From that time the literary world of England apparently regarded Lady Byron as a woman to whom none of the decorums, nor courtesies of ordinary womanhood, nor even the consideration belonging to common humanity, were due.
‘She that is a widow indeed, and desolate,’ has been regarded in all Christian countries as an object made sacred by the touch of God’s afflicting hand, sacred in her very helplessness; and the old Hebrew Scriptures give to the Supreme Father no dearer title than ’the widow’s God.’ But, on Lord Byron’s death, men not devoid of tenderness, men otherwise generous and of fine feeling, acquiesced in insults to his widow with an obtuseness that seems, on review, quite incredible.
Lady Byron was not only a widow, but an orphan. She had no sister for confidante; no father and mother to whom to go in her sorrows—sorrows so much deeper and darker to her than they could be to any other human being. She had neither son nor brother to uphold and protect her. On all hands it was acknowledged that, so far, there was no fault to be found in her but her utter silence. Her life was confessed to be pure, useful, charitable; and yet, in this time of her sorrow, the writers of England issued article upon article not only devoid of delicacy, but apparently injurious and insulting towards her, with a blind unconsciousness which seems astonishing.
One of the greatest literary powers of that time was the ‘Blackwood:’ the reigning monarch on that literary throne was Wilson, the lion-hearted, the brave, generous, tender poet, and, with some sad exceptions, the noble man.

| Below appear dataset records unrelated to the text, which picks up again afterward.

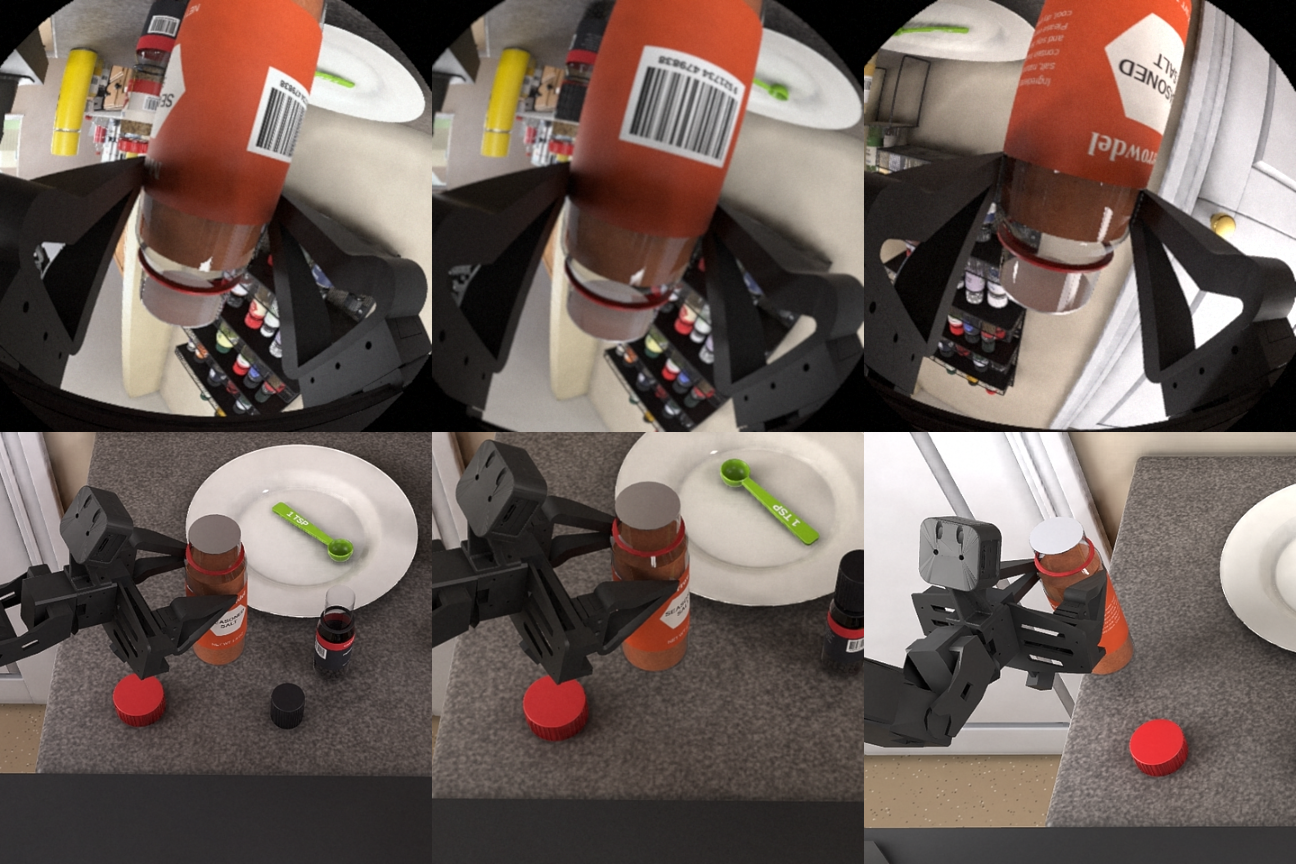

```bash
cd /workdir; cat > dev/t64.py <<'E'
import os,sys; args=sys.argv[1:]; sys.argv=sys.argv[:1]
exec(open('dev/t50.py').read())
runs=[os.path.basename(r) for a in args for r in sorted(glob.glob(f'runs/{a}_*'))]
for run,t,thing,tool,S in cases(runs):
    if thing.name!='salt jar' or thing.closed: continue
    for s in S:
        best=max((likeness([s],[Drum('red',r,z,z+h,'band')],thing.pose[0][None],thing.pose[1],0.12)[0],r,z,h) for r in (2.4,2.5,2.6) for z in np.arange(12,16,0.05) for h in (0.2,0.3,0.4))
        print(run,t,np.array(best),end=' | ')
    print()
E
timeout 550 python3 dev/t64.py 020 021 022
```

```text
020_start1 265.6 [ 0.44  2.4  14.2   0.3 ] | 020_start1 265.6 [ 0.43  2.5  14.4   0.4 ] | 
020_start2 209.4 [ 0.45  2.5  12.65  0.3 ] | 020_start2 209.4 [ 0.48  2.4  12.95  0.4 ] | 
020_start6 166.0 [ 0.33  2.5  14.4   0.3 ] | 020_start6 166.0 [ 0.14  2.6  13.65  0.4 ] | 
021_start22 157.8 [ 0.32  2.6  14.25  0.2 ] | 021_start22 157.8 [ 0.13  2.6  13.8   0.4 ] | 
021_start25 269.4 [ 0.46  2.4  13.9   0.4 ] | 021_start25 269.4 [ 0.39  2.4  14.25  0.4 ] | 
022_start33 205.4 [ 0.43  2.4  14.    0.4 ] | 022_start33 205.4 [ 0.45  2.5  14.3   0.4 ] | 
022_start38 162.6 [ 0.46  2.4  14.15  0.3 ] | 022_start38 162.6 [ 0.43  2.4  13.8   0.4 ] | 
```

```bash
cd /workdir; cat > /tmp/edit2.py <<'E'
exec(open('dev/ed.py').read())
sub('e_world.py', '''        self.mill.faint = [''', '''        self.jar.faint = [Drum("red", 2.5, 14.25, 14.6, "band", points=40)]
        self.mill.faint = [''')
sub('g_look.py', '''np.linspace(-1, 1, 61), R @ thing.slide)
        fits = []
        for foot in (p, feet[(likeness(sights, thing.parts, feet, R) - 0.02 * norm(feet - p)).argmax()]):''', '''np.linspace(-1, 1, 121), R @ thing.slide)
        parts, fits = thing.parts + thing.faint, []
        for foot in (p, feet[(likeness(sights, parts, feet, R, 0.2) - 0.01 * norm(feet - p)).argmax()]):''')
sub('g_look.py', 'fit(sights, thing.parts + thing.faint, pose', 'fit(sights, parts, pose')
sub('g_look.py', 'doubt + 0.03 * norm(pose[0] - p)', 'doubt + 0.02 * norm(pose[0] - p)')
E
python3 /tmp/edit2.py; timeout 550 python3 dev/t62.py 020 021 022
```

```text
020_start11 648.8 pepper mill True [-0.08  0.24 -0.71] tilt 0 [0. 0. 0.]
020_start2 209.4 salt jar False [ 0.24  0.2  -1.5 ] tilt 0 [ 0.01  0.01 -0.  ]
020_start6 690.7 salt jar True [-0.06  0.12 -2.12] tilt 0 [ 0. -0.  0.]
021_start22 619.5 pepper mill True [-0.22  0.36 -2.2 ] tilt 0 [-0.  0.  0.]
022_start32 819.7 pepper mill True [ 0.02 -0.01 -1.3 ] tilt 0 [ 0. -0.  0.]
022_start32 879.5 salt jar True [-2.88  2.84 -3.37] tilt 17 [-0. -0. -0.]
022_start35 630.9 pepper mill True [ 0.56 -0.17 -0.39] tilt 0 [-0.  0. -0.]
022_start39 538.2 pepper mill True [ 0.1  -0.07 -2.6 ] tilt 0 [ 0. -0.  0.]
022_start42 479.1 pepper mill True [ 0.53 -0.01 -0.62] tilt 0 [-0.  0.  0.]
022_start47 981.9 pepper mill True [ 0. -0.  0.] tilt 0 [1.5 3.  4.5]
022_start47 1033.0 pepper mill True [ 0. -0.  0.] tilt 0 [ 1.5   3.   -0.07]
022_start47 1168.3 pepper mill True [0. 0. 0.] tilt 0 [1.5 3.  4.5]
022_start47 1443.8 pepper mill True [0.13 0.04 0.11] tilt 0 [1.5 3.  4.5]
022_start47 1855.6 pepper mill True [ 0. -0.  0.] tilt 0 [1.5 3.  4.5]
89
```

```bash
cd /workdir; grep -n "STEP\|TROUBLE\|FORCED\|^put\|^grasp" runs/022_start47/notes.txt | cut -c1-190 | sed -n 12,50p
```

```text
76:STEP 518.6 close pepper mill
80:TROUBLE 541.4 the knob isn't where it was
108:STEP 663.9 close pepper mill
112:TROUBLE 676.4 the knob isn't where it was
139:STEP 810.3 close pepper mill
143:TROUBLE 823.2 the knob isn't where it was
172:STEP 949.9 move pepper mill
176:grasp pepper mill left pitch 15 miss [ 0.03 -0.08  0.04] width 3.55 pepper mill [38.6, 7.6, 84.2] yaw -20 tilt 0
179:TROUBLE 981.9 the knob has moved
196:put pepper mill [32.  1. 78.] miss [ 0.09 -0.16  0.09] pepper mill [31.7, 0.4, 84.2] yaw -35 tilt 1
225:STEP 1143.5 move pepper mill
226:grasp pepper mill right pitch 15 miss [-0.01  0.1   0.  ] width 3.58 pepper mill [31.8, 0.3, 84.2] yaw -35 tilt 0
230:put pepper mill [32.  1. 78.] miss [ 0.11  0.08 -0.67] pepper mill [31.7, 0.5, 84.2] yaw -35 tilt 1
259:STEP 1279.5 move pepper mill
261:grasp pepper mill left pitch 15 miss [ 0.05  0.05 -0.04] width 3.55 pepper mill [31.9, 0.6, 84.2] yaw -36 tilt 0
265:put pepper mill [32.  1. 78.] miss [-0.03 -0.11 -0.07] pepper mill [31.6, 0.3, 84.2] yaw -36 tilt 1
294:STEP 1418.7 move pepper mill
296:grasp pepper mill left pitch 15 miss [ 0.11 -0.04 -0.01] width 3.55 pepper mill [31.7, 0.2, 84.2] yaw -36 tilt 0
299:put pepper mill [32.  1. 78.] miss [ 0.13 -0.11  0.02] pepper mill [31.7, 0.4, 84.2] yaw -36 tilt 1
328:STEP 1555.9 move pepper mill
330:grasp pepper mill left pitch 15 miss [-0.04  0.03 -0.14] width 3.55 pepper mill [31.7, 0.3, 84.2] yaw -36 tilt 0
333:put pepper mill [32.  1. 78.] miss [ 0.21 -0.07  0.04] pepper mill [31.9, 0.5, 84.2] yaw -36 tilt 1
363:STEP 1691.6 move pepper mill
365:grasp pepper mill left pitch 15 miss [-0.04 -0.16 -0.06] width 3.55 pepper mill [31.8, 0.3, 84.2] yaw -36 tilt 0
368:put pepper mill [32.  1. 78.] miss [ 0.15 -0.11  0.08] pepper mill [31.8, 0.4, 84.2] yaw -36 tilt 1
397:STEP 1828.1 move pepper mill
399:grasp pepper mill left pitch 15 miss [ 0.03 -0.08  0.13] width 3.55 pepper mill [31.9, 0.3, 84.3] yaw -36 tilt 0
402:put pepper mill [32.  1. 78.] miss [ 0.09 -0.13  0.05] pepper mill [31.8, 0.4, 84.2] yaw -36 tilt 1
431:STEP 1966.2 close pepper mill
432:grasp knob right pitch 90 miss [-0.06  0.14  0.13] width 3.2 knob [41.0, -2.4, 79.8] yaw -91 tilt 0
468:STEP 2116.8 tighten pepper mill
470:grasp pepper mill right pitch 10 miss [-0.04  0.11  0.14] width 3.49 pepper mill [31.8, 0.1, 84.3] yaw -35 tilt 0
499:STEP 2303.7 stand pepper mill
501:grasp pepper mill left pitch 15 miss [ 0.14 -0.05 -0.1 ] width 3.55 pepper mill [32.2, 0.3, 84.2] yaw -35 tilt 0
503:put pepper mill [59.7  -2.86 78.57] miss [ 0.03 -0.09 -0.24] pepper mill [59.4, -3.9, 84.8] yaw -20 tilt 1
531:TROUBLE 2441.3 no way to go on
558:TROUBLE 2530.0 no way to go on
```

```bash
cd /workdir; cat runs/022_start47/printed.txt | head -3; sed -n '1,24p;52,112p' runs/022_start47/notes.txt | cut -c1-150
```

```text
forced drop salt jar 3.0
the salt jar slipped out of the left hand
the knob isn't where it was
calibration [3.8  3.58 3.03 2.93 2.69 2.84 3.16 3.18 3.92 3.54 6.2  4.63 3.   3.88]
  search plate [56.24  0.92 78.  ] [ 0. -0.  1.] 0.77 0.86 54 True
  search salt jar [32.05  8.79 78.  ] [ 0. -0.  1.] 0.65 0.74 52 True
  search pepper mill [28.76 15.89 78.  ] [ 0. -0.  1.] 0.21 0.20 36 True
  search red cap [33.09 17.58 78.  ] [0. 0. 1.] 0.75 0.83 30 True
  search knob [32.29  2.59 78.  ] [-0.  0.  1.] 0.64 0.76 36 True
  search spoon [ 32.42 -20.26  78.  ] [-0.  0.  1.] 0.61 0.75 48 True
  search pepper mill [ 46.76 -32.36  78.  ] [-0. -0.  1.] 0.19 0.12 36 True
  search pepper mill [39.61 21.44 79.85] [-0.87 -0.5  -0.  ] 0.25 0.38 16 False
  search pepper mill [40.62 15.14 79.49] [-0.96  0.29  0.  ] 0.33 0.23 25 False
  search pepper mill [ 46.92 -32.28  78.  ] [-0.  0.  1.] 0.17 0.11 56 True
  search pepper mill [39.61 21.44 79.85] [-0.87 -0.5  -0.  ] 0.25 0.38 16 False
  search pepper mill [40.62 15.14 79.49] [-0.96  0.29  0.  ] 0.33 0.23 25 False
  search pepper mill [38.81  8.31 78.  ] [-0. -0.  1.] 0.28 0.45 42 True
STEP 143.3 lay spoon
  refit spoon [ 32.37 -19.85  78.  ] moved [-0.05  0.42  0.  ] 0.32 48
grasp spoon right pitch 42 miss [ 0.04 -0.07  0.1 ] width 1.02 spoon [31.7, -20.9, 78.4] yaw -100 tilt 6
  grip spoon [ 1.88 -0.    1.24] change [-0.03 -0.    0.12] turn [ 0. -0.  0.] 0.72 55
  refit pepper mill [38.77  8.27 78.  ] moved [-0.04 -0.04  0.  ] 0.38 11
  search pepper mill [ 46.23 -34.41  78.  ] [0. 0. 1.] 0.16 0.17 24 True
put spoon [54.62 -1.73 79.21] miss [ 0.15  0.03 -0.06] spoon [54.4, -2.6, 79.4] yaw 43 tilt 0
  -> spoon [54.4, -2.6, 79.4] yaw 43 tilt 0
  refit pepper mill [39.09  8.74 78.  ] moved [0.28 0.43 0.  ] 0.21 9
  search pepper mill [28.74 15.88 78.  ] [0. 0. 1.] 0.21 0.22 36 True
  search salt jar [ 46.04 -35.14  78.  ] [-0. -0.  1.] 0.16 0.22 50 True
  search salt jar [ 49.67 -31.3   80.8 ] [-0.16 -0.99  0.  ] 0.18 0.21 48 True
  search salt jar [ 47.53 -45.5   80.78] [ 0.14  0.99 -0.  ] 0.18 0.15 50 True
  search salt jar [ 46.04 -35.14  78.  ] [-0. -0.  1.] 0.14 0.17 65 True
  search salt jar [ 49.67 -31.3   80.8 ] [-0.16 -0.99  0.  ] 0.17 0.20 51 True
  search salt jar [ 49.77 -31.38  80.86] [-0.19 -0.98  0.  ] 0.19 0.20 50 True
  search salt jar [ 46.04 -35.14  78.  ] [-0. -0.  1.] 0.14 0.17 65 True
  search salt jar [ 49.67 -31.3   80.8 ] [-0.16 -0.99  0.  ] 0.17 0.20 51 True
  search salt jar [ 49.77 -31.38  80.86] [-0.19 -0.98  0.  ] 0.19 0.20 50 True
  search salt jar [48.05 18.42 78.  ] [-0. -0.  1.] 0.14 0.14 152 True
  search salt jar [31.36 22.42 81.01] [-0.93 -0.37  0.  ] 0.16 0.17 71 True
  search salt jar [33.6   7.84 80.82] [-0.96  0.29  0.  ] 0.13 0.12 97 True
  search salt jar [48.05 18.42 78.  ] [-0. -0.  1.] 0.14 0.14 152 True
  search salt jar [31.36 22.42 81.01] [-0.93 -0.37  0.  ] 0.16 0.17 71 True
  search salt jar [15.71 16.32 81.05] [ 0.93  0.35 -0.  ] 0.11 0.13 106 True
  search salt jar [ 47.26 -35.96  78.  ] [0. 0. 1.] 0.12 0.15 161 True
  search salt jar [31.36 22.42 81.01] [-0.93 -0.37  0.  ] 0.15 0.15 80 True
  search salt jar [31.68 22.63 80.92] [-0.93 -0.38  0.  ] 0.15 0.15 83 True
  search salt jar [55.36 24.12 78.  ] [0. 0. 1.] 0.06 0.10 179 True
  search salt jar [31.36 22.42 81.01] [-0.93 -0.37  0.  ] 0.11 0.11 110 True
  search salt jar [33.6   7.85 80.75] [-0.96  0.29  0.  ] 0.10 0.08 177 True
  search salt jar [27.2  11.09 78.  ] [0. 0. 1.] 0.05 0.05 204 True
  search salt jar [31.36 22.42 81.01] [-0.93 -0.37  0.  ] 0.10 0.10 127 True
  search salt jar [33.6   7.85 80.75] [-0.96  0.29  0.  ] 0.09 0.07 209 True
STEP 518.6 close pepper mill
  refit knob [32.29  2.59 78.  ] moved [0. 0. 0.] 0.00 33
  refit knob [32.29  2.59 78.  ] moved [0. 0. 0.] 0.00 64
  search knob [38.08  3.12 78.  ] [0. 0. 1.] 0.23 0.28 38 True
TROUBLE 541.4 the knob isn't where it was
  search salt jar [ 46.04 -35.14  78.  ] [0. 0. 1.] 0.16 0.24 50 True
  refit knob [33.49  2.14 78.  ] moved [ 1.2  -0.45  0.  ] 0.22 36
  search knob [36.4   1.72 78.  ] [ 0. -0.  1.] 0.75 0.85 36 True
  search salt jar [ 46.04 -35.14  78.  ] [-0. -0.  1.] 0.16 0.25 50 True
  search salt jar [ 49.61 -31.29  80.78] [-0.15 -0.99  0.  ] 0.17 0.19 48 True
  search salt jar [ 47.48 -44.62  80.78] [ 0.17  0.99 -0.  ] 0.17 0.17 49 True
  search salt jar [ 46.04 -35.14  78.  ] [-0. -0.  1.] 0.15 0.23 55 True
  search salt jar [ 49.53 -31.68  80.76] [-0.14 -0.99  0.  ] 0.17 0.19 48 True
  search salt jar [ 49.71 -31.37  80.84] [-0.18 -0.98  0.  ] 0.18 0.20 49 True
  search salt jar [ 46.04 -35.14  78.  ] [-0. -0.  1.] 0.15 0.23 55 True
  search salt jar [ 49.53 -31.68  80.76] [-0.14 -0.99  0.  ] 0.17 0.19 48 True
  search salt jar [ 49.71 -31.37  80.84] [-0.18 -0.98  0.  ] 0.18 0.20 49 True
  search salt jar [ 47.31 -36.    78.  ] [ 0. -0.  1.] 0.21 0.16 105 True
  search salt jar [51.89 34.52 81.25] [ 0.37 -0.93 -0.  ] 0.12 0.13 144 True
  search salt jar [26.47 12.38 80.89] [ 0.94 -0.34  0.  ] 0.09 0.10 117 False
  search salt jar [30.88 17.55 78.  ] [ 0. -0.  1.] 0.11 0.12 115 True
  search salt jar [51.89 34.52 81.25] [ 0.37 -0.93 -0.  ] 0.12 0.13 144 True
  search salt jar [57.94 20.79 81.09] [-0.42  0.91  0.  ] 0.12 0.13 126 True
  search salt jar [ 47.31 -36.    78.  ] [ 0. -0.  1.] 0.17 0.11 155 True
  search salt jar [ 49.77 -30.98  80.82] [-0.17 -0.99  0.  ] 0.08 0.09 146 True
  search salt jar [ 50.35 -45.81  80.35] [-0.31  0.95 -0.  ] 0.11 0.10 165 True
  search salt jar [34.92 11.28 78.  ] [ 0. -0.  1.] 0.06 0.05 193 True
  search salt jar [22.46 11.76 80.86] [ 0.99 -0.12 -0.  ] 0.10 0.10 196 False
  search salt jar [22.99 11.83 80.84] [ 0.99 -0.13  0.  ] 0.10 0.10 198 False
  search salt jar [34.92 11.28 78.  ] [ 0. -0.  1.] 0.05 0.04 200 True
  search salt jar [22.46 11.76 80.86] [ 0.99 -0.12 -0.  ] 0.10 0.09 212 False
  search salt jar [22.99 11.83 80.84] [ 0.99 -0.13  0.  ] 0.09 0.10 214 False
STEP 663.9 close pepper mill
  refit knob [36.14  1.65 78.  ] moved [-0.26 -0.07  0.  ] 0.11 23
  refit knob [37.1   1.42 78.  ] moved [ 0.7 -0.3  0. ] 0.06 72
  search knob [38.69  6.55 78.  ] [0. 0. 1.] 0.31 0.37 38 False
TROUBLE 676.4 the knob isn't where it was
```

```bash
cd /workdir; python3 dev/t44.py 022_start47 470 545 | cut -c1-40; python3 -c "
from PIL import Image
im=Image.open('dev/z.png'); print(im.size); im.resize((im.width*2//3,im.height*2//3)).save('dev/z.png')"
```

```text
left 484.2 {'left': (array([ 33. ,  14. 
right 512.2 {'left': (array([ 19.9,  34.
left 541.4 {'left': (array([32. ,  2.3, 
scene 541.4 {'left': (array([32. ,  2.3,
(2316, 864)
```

But Wilson had believed the story of Byron, and, by his very generosity and tenderness and pity, was betrayed into injustice.
In ‘The Noctes’ of November 1824 there is a conversation of the Noctes Club, in which North says, ’Byron and I knew each other pretty well; and I suppose there’s no harm in adding, that we appreciated each other pretty tolerably. Did you ever see his letter to me?’
The footnote to this says, ’This letter, which was PRINTED in Byron’s lifetime, was not published till 1830, when it appeared in Moore’s “Life of Byron.” It is one of the most vigorous prose compositions in the language. Byron had the highest opinion of Wilson’s genius and noble spirit.’